En la segunda escena, la salida de la madre de Julio Matiz, un mecánico latonero de la empresa de buses, que promueve el apoyo de los choferes de bus a la huelga de los tranviarios.

De rodillas la madre de Matiz le rogaba a los santos que le trajeran rápido a su hijo. Y de súbito, como si le hubiese fallado la confianza en Dios, irguióse para salir a buscarlo. «¡Ah, cuando te encuentre te daré una muenda como cuando estabas mocoso! Si, señor, en el primer tumulto, seguro, allí estará el Matiz... ¡Dios mío!»

– ¡ Que no se me vayan a mover de aquí! -recomendó a los niños, mostrándoles abierta la palma de la mano.

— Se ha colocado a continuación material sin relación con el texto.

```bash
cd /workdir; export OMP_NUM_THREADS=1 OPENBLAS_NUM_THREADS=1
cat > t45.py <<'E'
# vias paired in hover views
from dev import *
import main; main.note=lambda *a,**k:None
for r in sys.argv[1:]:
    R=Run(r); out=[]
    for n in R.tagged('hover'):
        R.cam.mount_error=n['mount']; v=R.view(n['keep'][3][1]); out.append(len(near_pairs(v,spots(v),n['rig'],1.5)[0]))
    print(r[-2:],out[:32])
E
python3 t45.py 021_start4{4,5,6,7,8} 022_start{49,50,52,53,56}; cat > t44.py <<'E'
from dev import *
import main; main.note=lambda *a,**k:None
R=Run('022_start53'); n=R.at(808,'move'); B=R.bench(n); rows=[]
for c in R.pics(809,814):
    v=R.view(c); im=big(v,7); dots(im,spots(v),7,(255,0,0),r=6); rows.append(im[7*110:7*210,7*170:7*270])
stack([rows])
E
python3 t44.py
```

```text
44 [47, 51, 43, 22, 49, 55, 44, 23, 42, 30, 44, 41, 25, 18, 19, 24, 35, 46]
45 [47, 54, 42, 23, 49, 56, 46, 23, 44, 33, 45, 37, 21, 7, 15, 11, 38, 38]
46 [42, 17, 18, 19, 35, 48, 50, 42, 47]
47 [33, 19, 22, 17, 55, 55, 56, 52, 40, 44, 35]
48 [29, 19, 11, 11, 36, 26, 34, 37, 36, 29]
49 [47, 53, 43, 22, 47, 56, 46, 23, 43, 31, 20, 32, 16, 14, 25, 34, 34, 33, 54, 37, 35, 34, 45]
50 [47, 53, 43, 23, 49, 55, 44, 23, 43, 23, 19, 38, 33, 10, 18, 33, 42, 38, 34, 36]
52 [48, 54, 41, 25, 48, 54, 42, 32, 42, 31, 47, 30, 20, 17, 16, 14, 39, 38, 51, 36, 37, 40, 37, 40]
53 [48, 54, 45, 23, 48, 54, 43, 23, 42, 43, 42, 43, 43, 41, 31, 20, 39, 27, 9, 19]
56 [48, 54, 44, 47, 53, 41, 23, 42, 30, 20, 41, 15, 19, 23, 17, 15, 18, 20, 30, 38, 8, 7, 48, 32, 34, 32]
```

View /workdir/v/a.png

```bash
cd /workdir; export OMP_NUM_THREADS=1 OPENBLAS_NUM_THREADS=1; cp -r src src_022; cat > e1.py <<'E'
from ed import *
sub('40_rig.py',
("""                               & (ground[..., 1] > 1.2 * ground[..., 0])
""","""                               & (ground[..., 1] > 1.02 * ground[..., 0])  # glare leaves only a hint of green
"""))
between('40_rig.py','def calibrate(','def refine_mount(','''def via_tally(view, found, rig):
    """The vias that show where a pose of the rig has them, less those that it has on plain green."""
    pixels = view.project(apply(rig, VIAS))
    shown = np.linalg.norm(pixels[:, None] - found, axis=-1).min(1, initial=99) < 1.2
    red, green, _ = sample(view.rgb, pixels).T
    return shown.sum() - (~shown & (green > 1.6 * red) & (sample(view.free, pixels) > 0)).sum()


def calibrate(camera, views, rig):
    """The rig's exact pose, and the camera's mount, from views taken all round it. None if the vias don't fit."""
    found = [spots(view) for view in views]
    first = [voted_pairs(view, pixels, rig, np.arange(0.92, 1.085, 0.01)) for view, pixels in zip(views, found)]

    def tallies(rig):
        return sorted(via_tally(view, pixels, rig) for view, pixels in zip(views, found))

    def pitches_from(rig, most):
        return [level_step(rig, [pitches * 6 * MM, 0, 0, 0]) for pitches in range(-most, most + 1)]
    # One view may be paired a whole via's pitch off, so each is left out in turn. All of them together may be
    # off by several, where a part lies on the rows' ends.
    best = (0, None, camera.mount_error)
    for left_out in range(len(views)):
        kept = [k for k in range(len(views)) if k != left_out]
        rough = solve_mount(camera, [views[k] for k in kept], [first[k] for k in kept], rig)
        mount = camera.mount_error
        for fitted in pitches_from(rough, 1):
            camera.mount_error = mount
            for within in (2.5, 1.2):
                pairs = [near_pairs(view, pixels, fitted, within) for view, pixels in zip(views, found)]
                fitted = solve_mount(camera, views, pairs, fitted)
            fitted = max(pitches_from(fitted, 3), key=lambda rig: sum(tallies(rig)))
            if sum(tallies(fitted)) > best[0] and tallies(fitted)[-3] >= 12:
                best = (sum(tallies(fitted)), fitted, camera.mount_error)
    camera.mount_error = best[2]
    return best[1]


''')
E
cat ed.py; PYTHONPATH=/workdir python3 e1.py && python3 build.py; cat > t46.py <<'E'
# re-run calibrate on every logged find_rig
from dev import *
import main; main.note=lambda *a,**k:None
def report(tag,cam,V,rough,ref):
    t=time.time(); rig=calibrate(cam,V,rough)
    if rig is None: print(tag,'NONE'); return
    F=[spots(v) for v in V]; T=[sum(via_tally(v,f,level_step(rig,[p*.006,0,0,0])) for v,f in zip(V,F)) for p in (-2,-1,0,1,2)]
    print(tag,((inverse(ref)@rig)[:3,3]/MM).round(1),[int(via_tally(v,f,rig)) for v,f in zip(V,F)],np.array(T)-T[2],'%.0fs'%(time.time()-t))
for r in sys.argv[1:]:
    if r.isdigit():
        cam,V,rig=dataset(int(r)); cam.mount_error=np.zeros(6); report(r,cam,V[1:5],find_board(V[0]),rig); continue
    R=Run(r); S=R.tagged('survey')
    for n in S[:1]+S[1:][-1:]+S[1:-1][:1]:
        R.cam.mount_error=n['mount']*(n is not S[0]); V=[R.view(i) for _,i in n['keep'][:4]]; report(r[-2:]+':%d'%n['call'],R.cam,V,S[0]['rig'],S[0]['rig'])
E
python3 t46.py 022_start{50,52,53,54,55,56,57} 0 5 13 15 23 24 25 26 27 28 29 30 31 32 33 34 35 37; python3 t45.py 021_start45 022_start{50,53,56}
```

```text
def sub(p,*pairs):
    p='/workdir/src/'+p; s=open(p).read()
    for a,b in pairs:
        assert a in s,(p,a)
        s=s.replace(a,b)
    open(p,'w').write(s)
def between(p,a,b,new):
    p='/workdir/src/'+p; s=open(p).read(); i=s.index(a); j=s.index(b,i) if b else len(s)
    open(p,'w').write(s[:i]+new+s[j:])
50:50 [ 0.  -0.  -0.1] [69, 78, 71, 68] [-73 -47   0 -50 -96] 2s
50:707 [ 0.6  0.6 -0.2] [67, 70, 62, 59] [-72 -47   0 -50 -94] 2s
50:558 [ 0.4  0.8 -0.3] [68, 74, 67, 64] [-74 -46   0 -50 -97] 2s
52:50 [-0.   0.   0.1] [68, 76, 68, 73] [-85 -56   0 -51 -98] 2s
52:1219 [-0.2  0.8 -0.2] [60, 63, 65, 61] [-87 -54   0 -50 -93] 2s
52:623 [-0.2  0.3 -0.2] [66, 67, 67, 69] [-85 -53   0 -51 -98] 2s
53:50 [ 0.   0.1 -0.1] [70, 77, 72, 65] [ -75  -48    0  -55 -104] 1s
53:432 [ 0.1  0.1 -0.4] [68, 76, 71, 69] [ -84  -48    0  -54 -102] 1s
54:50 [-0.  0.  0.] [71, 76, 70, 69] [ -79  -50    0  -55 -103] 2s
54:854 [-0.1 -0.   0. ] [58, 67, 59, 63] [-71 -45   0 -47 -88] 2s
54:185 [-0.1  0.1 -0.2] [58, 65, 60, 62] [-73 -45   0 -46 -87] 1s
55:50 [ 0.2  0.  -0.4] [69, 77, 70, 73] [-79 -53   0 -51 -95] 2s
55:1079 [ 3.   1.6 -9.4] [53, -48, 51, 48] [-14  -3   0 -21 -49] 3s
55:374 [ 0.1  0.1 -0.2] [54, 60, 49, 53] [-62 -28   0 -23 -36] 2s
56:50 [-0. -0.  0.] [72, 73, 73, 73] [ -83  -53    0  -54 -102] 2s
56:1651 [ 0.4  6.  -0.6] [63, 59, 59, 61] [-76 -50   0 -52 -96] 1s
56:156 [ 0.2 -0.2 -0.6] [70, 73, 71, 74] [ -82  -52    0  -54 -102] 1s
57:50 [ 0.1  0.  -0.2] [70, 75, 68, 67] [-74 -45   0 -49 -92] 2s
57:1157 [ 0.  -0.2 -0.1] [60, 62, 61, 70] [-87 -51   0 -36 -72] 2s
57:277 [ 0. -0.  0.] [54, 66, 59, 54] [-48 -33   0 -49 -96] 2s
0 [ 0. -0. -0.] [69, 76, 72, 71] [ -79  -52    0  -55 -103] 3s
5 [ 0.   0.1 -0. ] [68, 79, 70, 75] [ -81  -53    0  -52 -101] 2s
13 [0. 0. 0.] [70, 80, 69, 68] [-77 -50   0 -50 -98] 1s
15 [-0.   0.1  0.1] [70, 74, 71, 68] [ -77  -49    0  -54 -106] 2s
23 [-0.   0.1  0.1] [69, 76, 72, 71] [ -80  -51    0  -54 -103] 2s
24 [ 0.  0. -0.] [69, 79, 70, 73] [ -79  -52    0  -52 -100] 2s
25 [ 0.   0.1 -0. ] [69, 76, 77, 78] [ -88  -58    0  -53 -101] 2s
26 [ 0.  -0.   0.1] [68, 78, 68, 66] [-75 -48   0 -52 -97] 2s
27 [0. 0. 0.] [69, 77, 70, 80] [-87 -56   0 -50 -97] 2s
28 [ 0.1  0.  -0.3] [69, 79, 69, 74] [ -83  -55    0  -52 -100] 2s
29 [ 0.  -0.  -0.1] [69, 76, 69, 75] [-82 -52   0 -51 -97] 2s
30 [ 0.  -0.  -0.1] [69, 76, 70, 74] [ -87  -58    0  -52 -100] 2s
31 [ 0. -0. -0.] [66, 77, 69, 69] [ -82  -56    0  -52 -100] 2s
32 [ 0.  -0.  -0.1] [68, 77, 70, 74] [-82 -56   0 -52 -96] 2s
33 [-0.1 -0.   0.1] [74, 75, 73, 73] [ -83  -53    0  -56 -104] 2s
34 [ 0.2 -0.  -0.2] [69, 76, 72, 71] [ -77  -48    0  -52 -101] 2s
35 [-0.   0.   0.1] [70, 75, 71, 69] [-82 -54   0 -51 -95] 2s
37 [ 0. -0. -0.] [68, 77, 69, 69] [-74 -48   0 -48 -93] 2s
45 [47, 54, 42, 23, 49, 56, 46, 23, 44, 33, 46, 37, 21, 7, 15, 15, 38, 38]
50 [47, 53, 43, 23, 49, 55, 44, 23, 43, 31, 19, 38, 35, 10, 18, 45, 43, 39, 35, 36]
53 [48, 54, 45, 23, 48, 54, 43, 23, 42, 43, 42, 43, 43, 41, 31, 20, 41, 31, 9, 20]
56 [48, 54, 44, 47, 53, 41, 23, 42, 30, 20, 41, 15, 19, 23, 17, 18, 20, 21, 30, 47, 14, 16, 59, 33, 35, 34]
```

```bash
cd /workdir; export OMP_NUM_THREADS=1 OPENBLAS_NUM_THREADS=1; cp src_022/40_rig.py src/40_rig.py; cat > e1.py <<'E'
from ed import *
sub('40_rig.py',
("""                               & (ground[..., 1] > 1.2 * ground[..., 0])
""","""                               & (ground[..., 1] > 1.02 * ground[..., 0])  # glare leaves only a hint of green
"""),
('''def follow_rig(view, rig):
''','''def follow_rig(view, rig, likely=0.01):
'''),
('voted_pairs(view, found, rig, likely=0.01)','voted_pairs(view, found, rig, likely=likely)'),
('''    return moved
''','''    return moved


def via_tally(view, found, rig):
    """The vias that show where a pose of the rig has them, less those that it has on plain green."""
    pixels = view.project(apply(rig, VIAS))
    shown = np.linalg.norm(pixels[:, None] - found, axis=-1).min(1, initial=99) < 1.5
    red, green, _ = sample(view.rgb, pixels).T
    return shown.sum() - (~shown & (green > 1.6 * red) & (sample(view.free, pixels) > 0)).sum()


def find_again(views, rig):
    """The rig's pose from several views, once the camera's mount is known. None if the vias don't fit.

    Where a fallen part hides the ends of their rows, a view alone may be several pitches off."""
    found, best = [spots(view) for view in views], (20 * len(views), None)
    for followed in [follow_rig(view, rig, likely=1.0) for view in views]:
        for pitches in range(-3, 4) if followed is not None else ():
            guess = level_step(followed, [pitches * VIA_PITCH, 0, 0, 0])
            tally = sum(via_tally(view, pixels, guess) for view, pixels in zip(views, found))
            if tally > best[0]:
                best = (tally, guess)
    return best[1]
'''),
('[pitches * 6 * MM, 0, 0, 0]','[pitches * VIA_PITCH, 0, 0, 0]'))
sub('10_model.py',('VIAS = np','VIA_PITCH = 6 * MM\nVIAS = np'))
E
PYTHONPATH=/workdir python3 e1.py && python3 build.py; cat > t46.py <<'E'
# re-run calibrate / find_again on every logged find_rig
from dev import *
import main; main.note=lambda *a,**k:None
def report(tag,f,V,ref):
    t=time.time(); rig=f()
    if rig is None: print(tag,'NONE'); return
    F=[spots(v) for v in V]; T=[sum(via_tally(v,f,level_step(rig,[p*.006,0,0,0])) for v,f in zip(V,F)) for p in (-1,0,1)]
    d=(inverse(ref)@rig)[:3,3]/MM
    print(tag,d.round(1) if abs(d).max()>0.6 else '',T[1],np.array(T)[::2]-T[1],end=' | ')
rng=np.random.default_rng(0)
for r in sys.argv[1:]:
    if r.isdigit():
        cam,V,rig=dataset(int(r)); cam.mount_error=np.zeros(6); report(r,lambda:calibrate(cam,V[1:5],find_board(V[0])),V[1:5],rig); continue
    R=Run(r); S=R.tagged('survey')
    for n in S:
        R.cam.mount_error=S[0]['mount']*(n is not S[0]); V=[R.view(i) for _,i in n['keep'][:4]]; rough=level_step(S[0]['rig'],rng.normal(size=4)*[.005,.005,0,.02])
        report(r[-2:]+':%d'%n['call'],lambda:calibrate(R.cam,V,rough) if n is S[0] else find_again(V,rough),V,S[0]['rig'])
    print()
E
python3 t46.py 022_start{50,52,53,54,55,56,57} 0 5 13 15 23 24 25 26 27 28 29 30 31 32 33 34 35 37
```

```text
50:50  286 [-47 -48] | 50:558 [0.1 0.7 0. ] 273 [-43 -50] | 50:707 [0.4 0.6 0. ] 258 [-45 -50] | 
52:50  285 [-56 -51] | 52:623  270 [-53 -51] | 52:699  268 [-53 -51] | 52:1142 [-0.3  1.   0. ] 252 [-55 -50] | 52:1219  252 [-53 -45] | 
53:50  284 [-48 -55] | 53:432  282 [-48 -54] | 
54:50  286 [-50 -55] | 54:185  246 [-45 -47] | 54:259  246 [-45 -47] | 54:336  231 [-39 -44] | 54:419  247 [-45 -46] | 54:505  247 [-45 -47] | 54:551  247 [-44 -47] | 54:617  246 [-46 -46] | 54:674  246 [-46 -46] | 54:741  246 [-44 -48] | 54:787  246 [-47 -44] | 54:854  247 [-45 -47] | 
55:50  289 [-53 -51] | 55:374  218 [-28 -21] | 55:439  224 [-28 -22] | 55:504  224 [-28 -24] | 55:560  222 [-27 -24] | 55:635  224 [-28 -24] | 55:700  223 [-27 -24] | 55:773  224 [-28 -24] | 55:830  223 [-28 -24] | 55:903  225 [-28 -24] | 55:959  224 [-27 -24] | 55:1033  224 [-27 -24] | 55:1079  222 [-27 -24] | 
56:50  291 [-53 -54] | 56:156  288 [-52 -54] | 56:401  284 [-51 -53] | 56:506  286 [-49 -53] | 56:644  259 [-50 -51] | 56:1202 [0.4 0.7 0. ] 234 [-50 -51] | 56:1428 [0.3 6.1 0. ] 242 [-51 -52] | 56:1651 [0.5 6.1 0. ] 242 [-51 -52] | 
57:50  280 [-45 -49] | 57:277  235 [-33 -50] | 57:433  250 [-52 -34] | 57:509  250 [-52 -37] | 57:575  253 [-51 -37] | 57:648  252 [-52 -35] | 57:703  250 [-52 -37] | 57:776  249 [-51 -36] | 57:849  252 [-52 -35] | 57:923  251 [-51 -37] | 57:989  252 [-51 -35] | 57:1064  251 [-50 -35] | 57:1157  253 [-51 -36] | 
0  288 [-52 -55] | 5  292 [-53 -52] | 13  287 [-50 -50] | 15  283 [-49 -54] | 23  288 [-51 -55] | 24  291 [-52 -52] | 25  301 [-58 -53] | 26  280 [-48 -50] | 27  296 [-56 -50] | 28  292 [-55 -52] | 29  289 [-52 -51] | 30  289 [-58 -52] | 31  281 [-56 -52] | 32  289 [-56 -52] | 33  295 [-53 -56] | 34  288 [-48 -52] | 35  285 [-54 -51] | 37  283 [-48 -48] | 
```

Su pañolón negro, alrededor de la cabeza y los hombros, se aventó a la calle. Se dijera que existía calma, pero las casas cerradas, así, mudas con portones, ventanas y todo, ahuyentaban el sosiego. Iba casi corriendo, mas en su mente comenzó a repicar el tiroteo distante y cercano. Miró atrás, hacia la casa, pero no distinguió a esos individuos metiéndole el hombro al portón. La madre se dio cuenta de que aquellos silbidos eran balas y le pareció oír la voz de su marido a propósito de la guerra civil: «echarse a tierra». La madre atravesó, pues, la carrera Octava, con la firme intención de ganar la calle Novena o Décima, para descender a la plaza de Bolívar. «¡Allí está él!... ¡Mi hijo!»

La tercera escena, y la más dolorosa, se compone de la muerte de la madre de Matiz y de la de los dos niños huérfanos, hijos del Pote Rodríguez, a quienes Julio Matiz y su madre acogieron en su casa. Los sujetos que alcanzó a ver ella, mientras corría hacia la plaza de Bolívar a su cita con la Parca, eran detectives que iban con orden de capturar a Julio Matiz. Furiosa por el alboroto que han formado los detectives, la señora Blanquita, dueña de la casa, expulsa a los dos niños.

 

-¡Se me van de aquí, chivatos horrorosos! -gritó a los niños la señora Blanquita, persiguiéndolos.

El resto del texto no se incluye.